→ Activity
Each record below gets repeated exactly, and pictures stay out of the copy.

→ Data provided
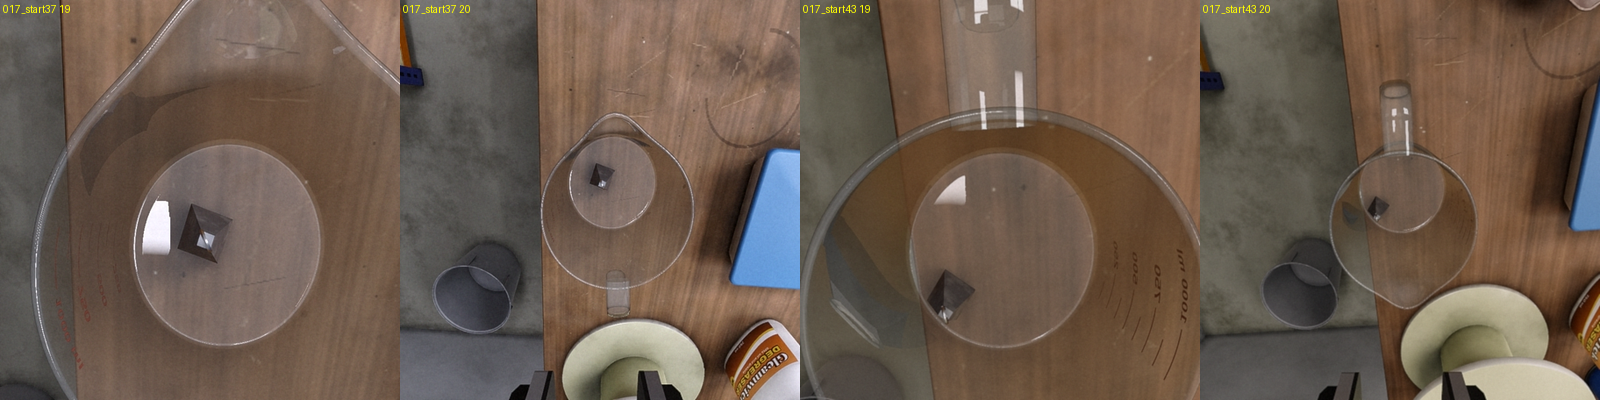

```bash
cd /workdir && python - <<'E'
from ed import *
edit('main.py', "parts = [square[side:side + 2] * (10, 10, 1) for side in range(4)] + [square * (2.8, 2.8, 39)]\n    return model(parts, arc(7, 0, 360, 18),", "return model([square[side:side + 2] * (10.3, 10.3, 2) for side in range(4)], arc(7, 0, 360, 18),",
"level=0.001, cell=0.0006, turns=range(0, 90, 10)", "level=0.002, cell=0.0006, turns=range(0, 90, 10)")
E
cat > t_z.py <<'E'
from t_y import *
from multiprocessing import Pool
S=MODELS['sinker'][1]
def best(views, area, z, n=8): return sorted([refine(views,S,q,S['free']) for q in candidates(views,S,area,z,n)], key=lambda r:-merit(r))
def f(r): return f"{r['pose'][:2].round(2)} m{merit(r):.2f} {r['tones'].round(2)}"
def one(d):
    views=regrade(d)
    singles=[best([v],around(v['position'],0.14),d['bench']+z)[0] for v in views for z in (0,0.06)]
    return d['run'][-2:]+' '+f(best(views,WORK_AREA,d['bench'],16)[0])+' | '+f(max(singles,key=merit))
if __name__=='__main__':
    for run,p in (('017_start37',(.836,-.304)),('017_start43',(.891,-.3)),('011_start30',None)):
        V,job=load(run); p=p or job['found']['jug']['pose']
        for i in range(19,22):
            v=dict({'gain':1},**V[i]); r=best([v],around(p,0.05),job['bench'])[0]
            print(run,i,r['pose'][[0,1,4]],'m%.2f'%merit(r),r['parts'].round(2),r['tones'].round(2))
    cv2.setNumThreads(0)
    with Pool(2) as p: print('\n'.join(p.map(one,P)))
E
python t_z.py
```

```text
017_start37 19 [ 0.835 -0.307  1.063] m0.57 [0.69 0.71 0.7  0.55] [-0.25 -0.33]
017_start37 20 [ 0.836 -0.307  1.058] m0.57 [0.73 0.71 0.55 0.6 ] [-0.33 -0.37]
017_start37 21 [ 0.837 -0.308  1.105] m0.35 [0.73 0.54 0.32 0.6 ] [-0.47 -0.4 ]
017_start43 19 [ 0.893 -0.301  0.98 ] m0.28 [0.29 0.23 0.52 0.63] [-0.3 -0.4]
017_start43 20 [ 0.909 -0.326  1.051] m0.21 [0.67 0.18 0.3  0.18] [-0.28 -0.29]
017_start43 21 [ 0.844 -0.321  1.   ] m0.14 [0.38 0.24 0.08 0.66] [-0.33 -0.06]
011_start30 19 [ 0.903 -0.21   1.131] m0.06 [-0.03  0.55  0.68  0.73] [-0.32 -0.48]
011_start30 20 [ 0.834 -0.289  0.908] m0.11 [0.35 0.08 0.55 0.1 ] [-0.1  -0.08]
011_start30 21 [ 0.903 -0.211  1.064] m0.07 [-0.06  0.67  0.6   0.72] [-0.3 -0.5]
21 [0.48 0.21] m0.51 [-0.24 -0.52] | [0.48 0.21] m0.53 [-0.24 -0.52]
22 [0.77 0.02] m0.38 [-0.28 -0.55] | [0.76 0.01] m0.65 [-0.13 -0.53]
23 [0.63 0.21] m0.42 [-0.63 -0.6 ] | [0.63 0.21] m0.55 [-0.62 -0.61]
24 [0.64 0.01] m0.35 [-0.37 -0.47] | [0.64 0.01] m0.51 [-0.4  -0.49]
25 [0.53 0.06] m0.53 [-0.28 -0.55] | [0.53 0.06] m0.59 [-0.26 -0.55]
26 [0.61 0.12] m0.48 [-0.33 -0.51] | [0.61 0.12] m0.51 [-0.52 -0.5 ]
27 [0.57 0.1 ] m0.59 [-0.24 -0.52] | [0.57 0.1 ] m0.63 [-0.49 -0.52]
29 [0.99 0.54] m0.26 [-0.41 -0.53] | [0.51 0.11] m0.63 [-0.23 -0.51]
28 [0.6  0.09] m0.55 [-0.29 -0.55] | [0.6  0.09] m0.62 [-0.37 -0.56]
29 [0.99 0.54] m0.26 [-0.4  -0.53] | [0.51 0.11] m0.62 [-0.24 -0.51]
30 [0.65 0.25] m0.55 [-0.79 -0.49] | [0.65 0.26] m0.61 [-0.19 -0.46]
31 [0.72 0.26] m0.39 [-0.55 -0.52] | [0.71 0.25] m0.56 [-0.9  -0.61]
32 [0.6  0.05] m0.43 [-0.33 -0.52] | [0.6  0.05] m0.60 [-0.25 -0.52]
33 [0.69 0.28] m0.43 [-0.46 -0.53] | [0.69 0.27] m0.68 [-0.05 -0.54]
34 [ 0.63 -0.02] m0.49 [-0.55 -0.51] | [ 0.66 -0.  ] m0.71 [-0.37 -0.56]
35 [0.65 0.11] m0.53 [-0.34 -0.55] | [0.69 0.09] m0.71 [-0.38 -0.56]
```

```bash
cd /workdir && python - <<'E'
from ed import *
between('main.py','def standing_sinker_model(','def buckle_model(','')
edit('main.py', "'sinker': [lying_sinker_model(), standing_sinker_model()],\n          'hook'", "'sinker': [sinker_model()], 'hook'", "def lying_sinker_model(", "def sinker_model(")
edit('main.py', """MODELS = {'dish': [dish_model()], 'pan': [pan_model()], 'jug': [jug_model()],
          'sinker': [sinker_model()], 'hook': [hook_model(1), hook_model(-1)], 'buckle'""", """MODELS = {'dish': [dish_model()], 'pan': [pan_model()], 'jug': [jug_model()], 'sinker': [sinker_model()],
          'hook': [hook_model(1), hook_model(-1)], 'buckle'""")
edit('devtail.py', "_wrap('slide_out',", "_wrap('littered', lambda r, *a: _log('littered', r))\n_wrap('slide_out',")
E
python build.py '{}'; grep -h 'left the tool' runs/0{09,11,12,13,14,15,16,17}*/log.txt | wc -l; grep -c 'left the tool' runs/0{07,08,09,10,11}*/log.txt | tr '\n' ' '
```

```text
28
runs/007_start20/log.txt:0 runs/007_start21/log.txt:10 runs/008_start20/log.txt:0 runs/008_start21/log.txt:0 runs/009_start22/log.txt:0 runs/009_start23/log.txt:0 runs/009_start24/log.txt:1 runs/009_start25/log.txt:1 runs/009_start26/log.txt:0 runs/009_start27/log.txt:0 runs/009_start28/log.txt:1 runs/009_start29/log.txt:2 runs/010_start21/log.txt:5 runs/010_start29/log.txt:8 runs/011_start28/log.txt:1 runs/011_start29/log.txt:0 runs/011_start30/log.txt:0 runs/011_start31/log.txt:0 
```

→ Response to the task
```bash
cd /workdir && python - <<'E'
from ed import *
edit('main.py', "parts = [square[side:side + 2] * (10, 10, 1) for side in range(4)] + [square * (2.8, 2.8, 39)]\n    return model(parts, arc(7, 0, 360, 18),", "return model([square[side:side + 2] * (10.3, 10.3, 2) for side in range(4)], arc(7, 0, 360, 18),",
"level=0.001, cell=0.0006, turns=range(0, 90, 10)", "level=0.002, cell=0.0006, turns=range(0, 90, 10)")
E
cat > t_z.py <<'E'
from t_y import *
from multiprocessing import Pool
S=MODELS['sinker'][1]
def best(views, area, z, n=8): return sorted([refine(views,S,q,S['free']) for q in candidates(views,S,area,z,n)], key=lambda r:-merit(r))
def f(r): return f"{r['pose'][:2].round(2)} m{merit(r):.2f} {r['tones'].round(2)}"
def one(d):
    views=regrade(d)
    singles=[best([v],around(v['position'],0.14),d['bench']+z)[0] for v in views for z in (0,0.06)]
    return d['run'][-2:]+' '+f(best(views,WORK_AREA,d['bench'],16)[0])+' | '+f(max(singles,key=merit))
if __name__=='__main__':
    for run,p in (('017_start37',(.836,-.304)),('017_start43',(.891,-.3)),('011_start30',None)):
        V,job=load(run); p=p or job['found']['jug']['pose']
        for i in range(19,22):
            v=dict({'gain':1},**V[i]); r=best([v],around(p,0.05),job['bench'])[0]
            print(run,i,r['pose'][[0,1,4]],'m%.2f'%merit(r),r['parts'].round(2),r['tones'].round(2))
    cv2.setNumThreads(0)
    with Pool(2) as p: print('\n'.join(p.map(one,P)))
E
python t_z.py
```

```text
017_start37 19 [ 0.835 -0.307  1.063] m0.57 [0.69 0.71 0.7  0.55] [-0.25 -0.33]
017_start37 20 [ 0.836 -0.307  1.058] m0.57 [0.73 0.71 0.55 0.6 ] [-0.33 -0.37]
017_start37 21 [ 0.837 -0.308  1.105] m0.35 [0.73 0.54 0.32 0.6 ] [-0.47 -0.4 ]
017_start43 19 [ 0.893 -0.301  0.98 ] m0.28 [0.29 0.23 0.52 0.63] [-0.3 -0.4]
017_start43 20 [ 0.909 -0.326  1.051] m0.21 [0.67 0.18 0.3  0.18] [-0.28 -0.29]
017_start43 21 [ 0.844 -0.321  1.   ] m0.14 [0.38 0.24 0.08 0.66] [-0.33 -0.06]
011_start30 19 [ 0.903 -0.21   1.131] m0.06 [-0.03  0.55  0.68  0.73] [-0.32 -0.48]
011_start30 20 [ 0.834 -0.289  0.908] m0.11 [0.35 0.08 0.55 0.1 ] [-0.1  -0.08]
011_start30 21 [ 0.903 -0.211  1.064] m0.07 [-0.06  0.67  0.6   0.72] [-0.3 -0.5]
21 [0.48 0.21] m0.51 [-0.24 -0.52] | [0.48 0.21] m0.53 [-0.24 -0.52]
22 [0.77 0.02] m0.38 [-0.28 -0.55] | [0.76 0.01] m0.65 [-0.13 -0.53]
23 [0.63 0.21] m0.42 [-0.63 -0.6 ] | [0.63 0.21] m0.55 [-0.62 -0.61]
24 [0.64 0.01] m0.35 [-0.37 -0.47] | [0.64 0.01] m0.51 [-0.4  -0.49]
25 [0.53 0.06] m0.53 [-0.28 -0.55] | [0.53 0.06] m0.59 [-0.26 -0.55]
26 [0.61 0.12] m0.48 [-0.33 -0.51] | [0.61 0.12] m0.51 [-0.52 -0.5 ]
27 [0.57 0.1 ] m0.59 [-0.24 -0.52] | [0.57 0.1 ] m0.63 [-0.49 -0.52]
29 [0.99 0.54] m0.26 [-0.41 -0.53] | [0.51 0.11] m0.63 [-0.23 -0.51]
28 [0.6  0.09] m0.55 [-0.29 -0.55] | [0.6  0.09] m0.62 [-0.37 -0.56]
29 [0.99 0.54] m0.26 [-0.4  -0.53] | [0.51 0.11] m0.62 [-0.24 -0.51]
30 [0.65 0.25] m0.55 [-0.79 -0.49] | [0.65 0.26] m0.61 [-0.19 -0.46]
31 [0.72 0.26] m0.39 [-0.55 -0.52] | [0.71 0.25] m0.56 [-0.9  -0.61]
32 [0.6  0.05] m0.43 [-0.33 -0.52] | [0.6  0.05] m0.60 [-0.25 -0.52]
33 [0.69 0.28] m0.43 [-0.46 -0.53] | [0.69 0.27] m0.68 [-0.05 -0.54]
34 [ 0.63 -0.02] m0.49 [-0.55 -0.51] | [ 0.66 -0.  ] m0.71 [-0.37 -0.56]
35 [0.65 0.11] m0.53 [-0.34 -0.55] | [0.69 0.09] m0.71 [-0.38 -0.56]
```

```bash
cd /workdir && python - <<'E'
from ed import *
between('main.py','def standing_sinker_model(','def buckle_model(','')
edit('main.py', "'sinker': [lying_sinker_model(), standing_sinker_model()],\n          'hook'", "'sinker': [sinker_model()], 'hook'", "def lying_sinker_model(", "def sinker_model(")
edit('main.py', """MODELS = {'dish': [dish_model()], 'pan': [pan_model()], 'jug': [jug_model()],
          'sinker': [sinker_model()], 'hook': [hook_model(1), hook_model(-1)], 'buckle'""", """MODELS = {'dish': [dish_model()], 'pan': [pan_model()], 'jug': [jug_model()], 'sinker': [sinker_model()],
          'hook': [hook_model(1), hook_model(-1)], 'buckle'""")
edit('devtail.py', "_wrap('slide_out',", "_wrap('littered', lambda r, *a: _log('littered', r))\n_wrap('slide_out',")
E
python build.py '{}'; grep -h 'left the tool' runs/0{09,11,12,13,14,15,16,17}*/log.txt | wc -l; grep -c 'left the tool' runs/0{07,08,09,10,11}*/log.txt | tr '\n' ' '
```

```text
28
runs/007_start20/log.txt:0 runs/007_start21/log.txt:10 runs/008_start20/log.txt:0 runs/008_start21/log.txt:0 runs/009_start22/log.txt:0 runs/009_start23/log.txt:0 runs/009_start24/log.txt:1 runs/009_start25/log.txt:1 runs/009_start26/log.txt:0 runs/009_start27/log.txt:0 runs/009_start28/log.txt:1 runs/009_start29/log.txt:2 runs/010_start21/log.txt:5 runs/010_start29/log.txt:8 runs/011_start28/log.txt:1 runs/011_start29/log.txt:0 runs/011_start30/log.txt:0 runs/011_start31/log.txt:0 
```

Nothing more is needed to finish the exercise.